On Wednesday, 26 September 2018 00:09:07 UTC+5:30, Michael Ellis wrote:
>
> Hi, new gopher here. 
> I considered asking this on SO, but they (rightly, IMO) discourage "Is 
> this a good way to do it?" questions.  Hope that's ok here.
>
> By way of background, I'm porting a largish industrial control application 
> from Python to Go.  The Python version uses multiple processes (about a 
> dozen in all) communicating over ZeroMQ.  One process, called the 
> statehouse,  controls access to the application state.  The others obtain 
> copies and send updates over REQ sockets.  The data are serialized as JSON 
> objects that map nicely to Python dicts.
>
> Since there's no direct equivalent in Go to a Python dict that can hold a 
> mixture of arbitrary types,  I need to use a struct to represent the state. 
> No problem with that but I've been struggling with how to allow the 
> goroutines that will replace the Python processes to read and write to the 
> state struct with concurrency safety.  
>
> This morning I came up with an idea to send functions over a channel to 
> the main routine.  I put together a little test program and after some 
> refinements it looks promising.  Some rough benchmarking shows I can get a 
> million updates in under 1 second on a 2012 vintage Mac Mini.  That's more 
> than good enough for this application where the time between events is 
> usually more than 100 milliseconds.
>
> Here's the link to my test on the Go Playground: 
> https://play.golang.org/p/8iWvwnqBNYl . It runs there except that the 
> elapsed time comes back 0 and the prints from the second goroutine don't 
> show up.
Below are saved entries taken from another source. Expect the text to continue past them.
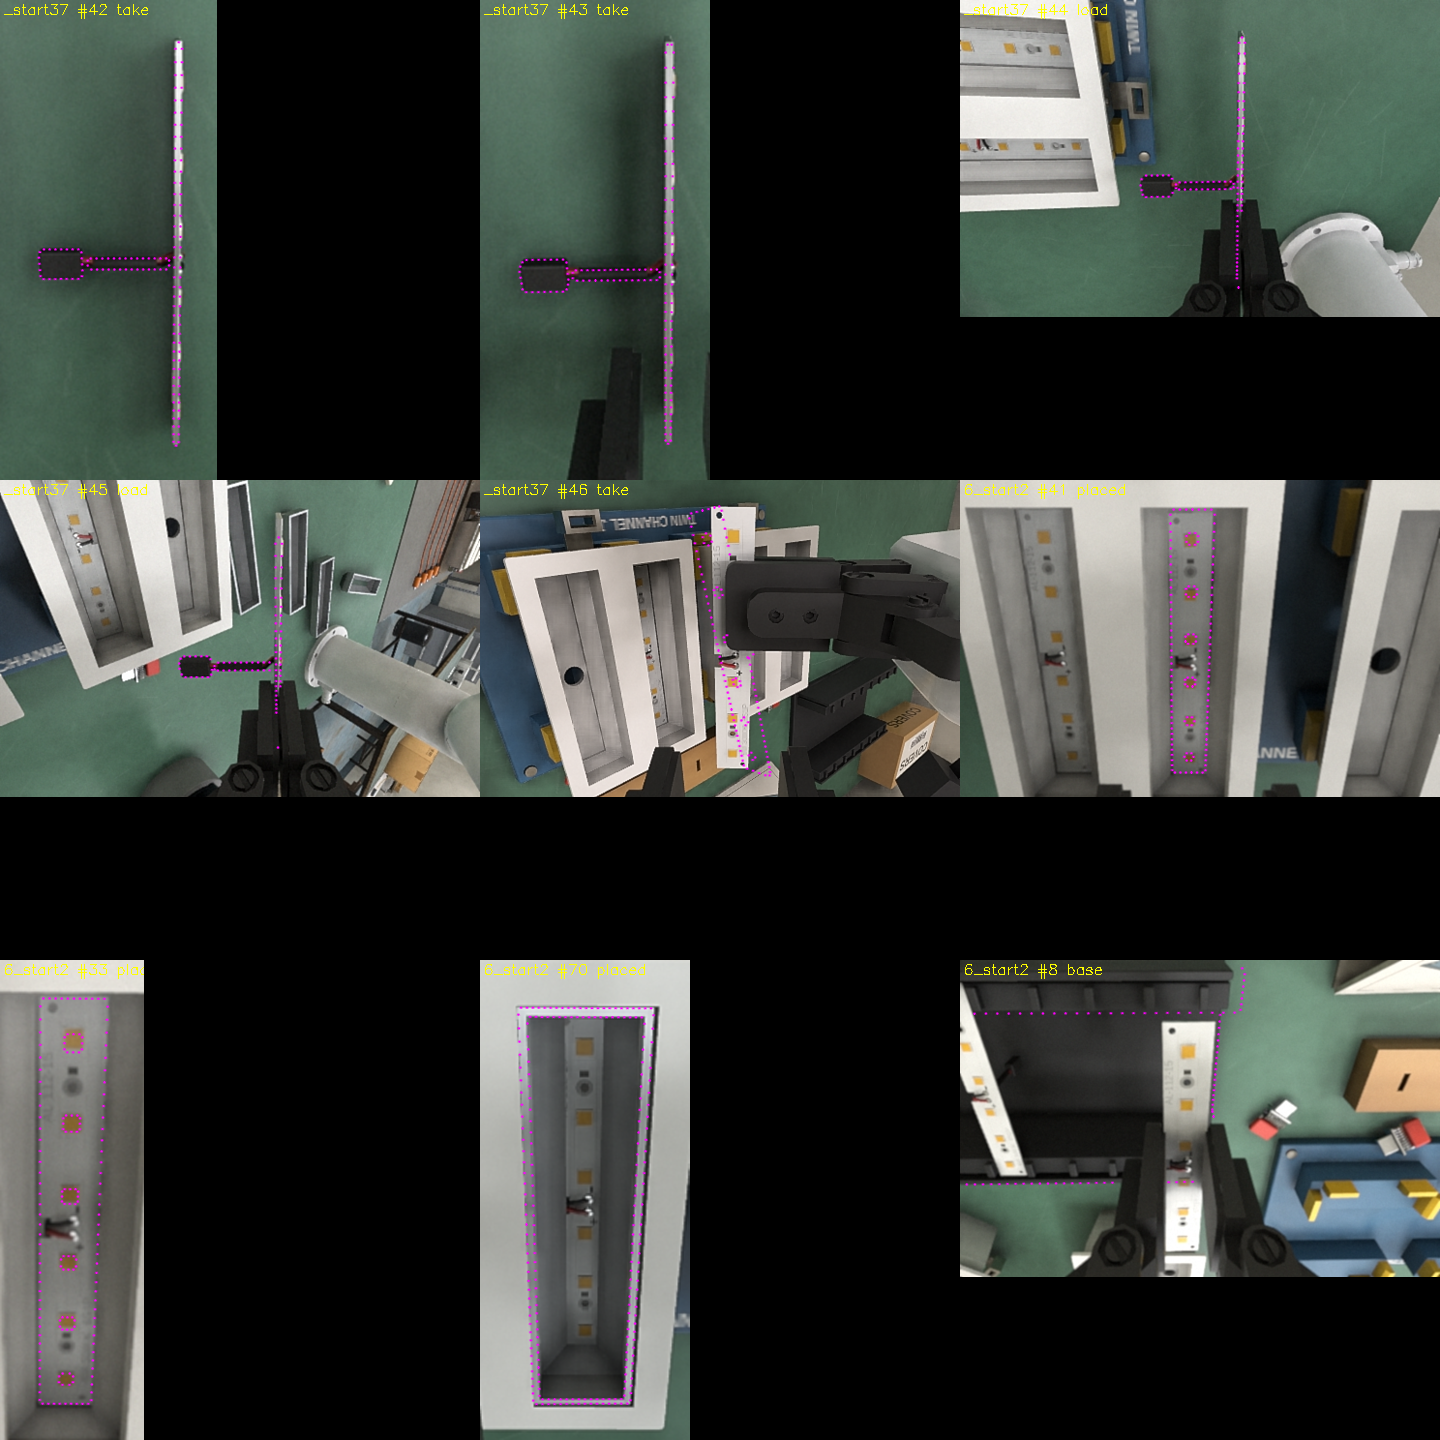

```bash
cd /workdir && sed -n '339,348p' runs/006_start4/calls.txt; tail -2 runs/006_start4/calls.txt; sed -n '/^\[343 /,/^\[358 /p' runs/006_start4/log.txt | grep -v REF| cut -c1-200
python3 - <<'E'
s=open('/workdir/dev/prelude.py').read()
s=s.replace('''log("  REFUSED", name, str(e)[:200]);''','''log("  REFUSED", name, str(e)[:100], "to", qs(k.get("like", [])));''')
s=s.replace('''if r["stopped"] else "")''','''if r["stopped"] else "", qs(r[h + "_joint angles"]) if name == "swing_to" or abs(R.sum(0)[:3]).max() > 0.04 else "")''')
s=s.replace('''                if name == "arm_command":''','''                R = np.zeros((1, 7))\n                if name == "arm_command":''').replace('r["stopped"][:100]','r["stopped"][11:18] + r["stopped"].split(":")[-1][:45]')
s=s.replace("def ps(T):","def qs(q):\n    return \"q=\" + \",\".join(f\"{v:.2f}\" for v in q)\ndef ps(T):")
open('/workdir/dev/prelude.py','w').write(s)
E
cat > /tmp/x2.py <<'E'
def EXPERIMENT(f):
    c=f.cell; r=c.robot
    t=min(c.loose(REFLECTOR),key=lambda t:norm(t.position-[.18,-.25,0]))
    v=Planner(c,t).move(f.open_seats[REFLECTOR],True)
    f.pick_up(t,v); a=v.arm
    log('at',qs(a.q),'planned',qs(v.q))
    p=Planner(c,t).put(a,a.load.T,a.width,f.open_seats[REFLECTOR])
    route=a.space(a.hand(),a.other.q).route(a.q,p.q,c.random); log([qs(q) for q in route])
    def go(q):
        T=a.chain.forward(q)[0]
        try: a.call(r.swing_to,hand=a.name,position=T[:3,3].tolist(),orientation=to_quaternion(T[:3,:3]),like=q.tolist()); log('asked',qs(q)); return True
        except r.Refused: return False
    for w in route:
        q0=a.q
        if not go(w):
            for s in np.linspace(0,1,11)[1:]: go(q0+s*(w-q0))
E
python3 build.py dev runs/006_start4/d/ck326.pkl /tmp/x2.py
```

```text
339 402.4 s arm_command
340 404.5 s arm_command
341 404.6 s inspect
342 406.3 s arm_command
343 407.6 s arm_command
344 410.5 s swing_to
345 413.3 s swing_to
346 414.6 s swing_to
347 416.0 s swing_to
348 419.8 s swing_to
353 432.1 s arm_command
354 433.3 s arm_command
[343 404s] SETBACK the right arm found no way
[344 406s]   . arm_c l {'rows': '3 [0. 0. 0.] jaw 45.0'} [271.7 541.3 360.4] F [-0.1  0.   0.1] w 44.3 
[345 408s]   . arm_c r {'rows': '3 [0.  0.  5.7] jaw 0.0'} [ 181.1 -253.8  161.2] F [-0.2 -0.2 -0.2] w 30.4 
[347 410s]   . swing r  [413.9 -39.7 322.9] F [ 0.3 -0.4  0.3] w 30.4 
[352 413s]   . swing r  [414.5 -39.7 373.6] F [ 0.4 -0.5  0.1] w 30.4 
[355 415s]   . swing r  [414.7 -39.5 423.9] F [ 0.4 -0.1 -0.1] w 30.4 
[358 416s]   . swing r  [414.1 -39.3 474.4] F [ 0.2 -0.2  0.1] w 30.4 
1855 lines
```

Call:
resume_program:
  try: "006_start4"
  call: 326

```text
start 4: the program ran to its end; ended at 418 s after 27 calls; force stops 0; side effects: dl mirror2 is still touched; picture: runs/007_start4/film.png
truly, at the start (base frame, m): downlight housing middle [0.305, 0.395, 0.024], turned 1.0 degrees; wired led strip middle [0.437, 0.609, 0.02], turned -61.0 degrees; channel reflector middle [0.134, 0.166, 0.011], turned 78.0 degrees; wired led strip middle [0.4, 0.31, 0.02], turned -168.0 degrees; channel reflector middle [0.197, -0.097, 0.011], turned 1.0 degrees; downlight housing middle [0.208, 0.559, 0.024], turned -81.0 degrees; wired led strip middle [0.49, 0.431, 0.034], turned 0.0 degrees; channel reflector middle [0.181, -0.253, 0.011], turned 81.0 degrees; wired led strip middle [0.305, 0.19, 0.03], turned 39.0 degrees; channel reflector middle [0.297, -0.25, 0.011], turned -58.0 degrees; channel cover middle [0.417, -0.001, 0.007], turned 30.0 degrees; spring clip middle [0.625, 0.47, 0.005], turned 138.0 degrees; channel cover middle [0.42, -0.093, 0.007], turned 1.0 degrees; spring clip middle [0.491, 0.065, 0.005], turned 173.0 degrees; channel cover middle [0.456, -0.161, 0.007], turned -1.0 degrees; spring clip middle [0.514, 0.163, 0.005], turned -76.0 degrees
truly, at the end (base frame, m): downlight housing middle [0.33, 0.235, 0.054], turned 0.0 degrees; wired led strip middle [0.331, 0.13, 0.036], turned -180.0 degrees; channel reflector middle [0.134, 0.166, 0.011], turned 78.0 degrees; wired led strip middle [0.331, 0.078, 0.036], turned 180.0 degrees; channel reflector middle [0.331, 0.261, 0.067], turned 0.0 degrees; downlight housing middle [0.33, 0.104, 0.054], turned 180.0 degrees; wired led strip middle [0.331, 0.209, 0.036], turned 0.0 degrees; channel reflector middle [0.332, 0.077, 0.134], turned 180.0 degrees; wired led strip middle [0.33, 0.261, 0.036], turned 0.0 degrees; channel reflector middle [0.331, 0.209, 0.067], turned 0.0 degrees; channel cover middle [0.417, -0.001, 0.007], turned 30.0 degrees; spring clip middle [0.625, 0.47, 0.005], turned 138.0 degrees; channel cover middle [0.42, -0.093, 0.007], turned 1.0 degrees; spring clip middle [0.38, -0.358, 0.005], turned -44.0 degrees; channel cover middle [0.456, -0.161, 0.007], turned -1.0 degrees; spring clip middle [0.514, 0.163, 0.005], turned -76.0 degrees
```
I think that's got something to do with the artificial clock in 
> the playground.  It works fine when I run it locally.  I've pasted the code 
> at the bottom of this message.
>
> So my big questions are:
>
>    - Is this actually concurrency safe as long as all goroutines only use 
>    the update mechanism to read and write?
>    - Is there a more idiomatic way to do it that performs as well or 
>    better?
>    - What are the potential problems if this is scaled to a couple dozen 
>    goroutines?
>    - Does it sacrifice clarity for cleverness? (not that it's all that 
>    clever, mind you, but I need to think about handing this off to my 
> client's 
>    staff.)
>
>
> Thanks very much,
> Mike Ellis
>
> code follows ... 
>
> package main
>
> import (
>  "fmt"
>  "time"
> )
>
>
> // Big defines the application's state variables
> type Big struct {
>  A int
>  B string
>  /* and hundreds more */
> }
>
>
> // update is a struct that contains a function that updates a Big and
> // a signal channel to be closed when the update is complete. An update
> // may also be used to obtain a current copy of a Big by coding f to
> // do so.  (See gopher2 below.)
> type update struct {
>  done chan struct{}
>  f    func(*Big)
> }
>
>
> // upch is a channel from which main receives updates.
> var upch = make(chan update)
>
>
> // gopher defines a function that updates a member of a Big and
> // sends updates via upch. After each send it waits for main to
> // close the update's done channel.
> func gopher() {
>  var newA int
>  f := func(b *Big) {
>  b.A = newA
>  }
>  for i := 0; i < n; i++ {
>  newA = i
>  u := update{make(chan struct{}), f}
>  upch <- u
>  <-u.done
>  }
> }
>
>
> // gopher2 uses an update struct to obtain a current copy of a Big
> // every 100 microseconds.
> func gopher2() {
>  var copied Big
>  f := func(b *Big) {
>  copied = *b
>  }
>  for {
>  time.Sleep(100 * time.Microsecond)
>  u := update{make(chan struct{}), f}
>  upch <- u
>  <-u.done
>  fmt.Println(copied)
>  }
> }
>
>
> // main creates a Big, launches gopher and waits on the update channel. 
> When
> // an update, u, arrives it runs u.f and then closes u.done.
> func main() {
>  var state = Big{-1, "foo"}
>  fmt.Println(state) // --> {-1, "foo"}
>  go gopher()
>  go gopher2()
>  start := time.Now()
>  for i := 0; i < n; i++ {
>  u := <-upch
>  u.f(&state)
>  close(u.done)
>  }
>  perUpdate := time.Since(start).Nanoseconds() / int64(n) // Note: always 
> 0 in playground
>  fmt.Printf("%d updates, %d ns per update.\n", n, perUpdate)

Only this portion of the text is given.